Wednesday, 26 August 2020

Pascal's Big Bang

The Big Bang Cycle of Fear

I have written and talked in the past about the Big Bang Cycle of Fear (similar to its cousin, the Tech Debt Cycle). This is a cycle that has happened in countless places over the decades. Its end game - long cycle times, lots of failed releases, low automation and general fear around changing anything - is the state that I have been introduced to at the start of many engagements as a consultant, first for ThoughtWorks and now for Codurance.

The Big Bang Cycle of Fear (extended version) goes:

  1. There was a "bad" release that caused some production problems.
  2. The response is "we have to do more tests" but instead of automating tests, because the codebase is in such a state that test isolation is hard to achieve, we add more manual testing process and possibly more "testers".
  3. In order to be able to "test everything properly" before each release, we do a "code freeze" after a set period and then assign a set period for testing of that "release candidate".
  4. At the end of this testing period nobody is confident that there isn't a problem but the "regression packs" passed with only minor issues so it is probably OK. In any case, the product owners are screaming for the release of "my feature" to go ahead.
  5. Ostensibly to discuss the risks associated with the release and therefore whether the release should go ahead, we have a long and costly meeting with all the team leads, the product owners, some key developers, the head of engineering and possibly the CTO. In reality the purpose of this meeting is to share the blame for the failure when it comes and thus ensure that no single person is blamed and possibly fired.
  6. The release goes ahead.
  7. There is a production disaster and we go back to step one.

Understanding the Issue

The first step to solving any problem is understanding that you have a problem.

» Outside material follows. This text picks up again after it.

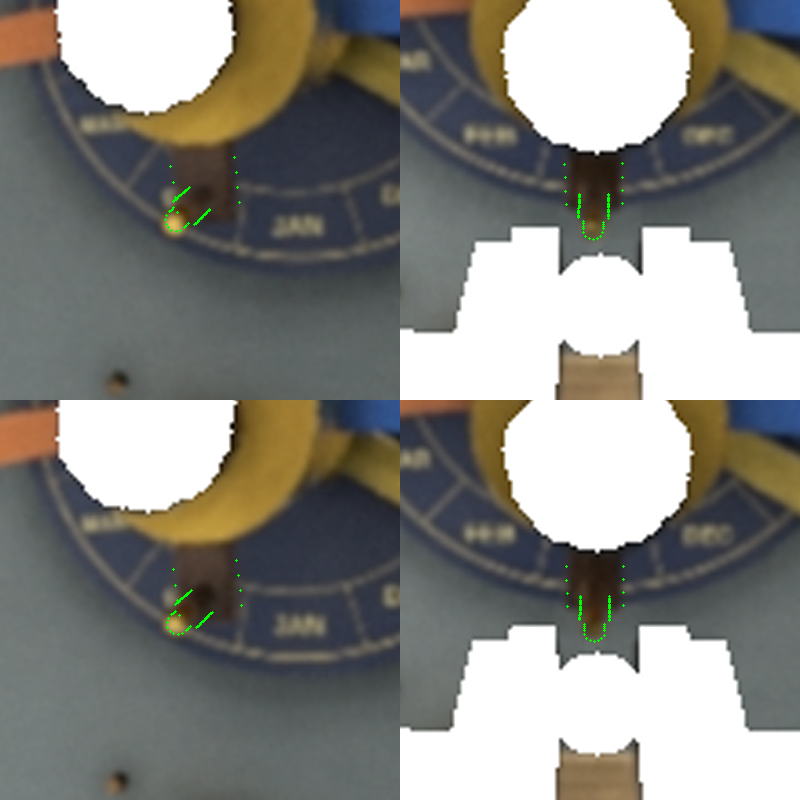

I think most people involved in a BBCF would recognise that they have a problem. But would they be able to identify the probable root cause of the issue? I've recently read some books about systems thinking and one of the insights in there was that people normally look for solutions to problems at the point at which the problem manifests. I think in the case of our cycle, it isn't clear where the problem happened because it is a cycle. Thus, it might not be clear where the best place to look for a solution will be.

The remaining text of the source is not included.